Josh Pinkard had worked for Mueller Water Products, Pratt’s parent company, for at least a dozen years and started working in Aurora last April, according to his LinkedIn page. Loved ones say he was devoted to his wife and children and was a fan of sports teams from Mississippi State University, where he earned his bachelor’s degree.
“I want to shout from the rooftops about how amazing Josh was!” his wife wrote in a Facebook post Sunday. “He was brilliant! The smartest person I’ve ever met! My best friend! The man I would have leaned on during devastation like this who would tell me it’s ok Terra, it is all going to be fine. The man who was dying and found the clarity of mind for just a second to send me one last text to let me know he would always love me. This unbelievable person was robbed from us.”

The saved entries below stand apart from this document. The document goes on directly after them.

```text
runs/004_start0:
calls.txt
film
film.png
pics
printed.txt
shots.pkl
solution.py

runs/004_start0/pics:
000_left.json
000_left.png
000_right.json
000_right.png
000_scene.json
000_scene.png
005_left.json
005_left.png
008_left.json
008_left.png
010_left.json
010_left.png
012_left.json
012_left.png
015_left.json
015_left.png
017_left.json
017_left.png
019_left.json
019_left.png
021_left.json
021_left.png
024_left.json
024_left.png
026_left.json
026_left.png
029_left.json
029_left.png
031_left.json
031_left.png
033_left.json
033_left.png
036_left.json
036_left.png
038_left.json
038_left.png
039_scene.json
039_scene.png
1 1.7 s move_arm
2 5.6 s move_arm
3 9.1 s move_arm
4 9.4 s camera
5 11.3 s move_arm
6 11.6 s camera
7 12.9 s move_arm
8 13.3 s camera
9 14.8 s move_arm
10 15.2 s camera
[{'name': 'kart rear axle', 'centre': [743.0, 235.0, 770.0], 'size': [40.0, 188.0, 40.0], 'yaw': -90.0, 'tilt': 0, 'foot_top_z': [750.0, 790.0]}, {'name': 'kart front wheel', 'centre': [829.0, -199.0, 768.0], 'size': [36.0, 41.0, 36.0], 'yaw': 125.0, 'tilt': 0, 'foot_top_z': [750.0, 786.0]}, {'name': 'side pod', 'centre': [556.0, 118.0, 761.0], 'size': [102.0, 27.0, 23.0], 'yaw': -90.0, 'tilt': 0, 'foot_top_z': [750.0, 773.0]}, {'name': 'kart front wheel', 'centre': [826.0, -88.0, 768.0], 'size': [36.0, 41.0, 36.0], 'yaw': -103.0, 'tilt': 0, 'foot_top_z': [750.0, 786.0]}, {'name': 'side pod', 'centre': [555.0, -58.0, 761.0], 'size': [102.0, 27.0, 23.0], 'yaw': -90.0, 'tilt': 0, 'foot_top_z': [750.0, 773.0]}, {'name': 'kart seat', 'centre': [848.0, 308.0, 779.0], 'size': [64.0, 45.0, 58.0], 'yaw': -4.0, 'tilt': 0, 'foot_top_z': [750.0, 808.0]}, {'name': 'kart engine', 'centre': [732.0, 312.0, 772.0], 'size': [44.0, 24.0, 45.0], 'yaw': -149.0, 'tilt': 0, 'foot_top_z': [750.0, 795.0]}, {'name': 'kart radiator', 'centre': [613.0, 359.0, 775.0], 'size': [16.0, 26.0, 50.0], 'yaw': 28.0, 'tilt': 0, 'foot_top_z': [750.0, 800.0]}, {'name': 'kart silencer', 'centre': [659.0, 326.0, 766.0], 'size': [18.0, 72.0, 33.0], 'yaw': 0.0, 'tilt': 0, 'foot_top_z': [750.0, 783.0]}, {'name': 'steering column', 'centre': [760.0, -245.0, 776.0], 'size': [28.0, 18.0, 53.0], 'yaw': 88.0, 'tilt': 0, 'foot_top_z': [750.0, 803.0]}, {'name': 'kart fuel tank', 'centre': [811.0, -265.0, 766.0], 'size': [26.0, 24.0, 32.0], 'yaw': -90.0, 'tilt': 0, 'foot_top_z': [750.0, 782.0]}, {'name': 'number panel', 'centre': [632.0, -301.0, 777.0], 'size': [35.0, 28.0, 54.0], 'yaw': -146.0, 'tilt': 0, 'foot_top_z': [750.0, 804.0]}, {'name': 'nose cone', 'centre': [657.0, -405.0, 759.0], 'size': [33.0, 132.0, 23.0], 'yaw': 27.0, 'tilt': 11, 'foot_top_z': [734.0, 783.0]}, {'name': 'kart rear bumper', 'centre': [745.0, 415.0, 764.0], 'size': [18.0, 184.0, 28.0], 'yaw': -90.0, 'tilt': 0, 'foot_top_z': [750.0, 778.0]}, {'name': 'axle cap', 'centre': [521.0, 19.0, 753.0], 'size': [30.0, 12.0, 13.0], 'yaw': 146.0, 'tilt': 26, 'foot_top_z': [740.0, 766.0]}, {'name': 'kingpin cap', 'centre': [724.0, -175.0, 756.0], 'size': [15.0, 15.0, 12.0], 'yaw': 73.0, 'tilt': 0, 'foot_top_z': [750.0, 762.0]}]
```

Authorities identified the other Henry Pratt Co. employees who were killed when gunman Gary Martin opened fire as Clayton Parks, 32, of Elgin; Trevor Wehner, 21, of Sheridan, Ill.; Russell Beyer, 47, of Yorkville; and Vicente Juarez, 54, of Oswego. Wehner was a Northern Illinois University student who had started an internship at Henry Pratt the day of the shooting.
Five Aurora officers were also injured when Martin opened fire on first responders. Four of those officers had been released from the hospital as of Sunday, officials said. Martin died at the scene in an exchange of gunfire with police, authorities said.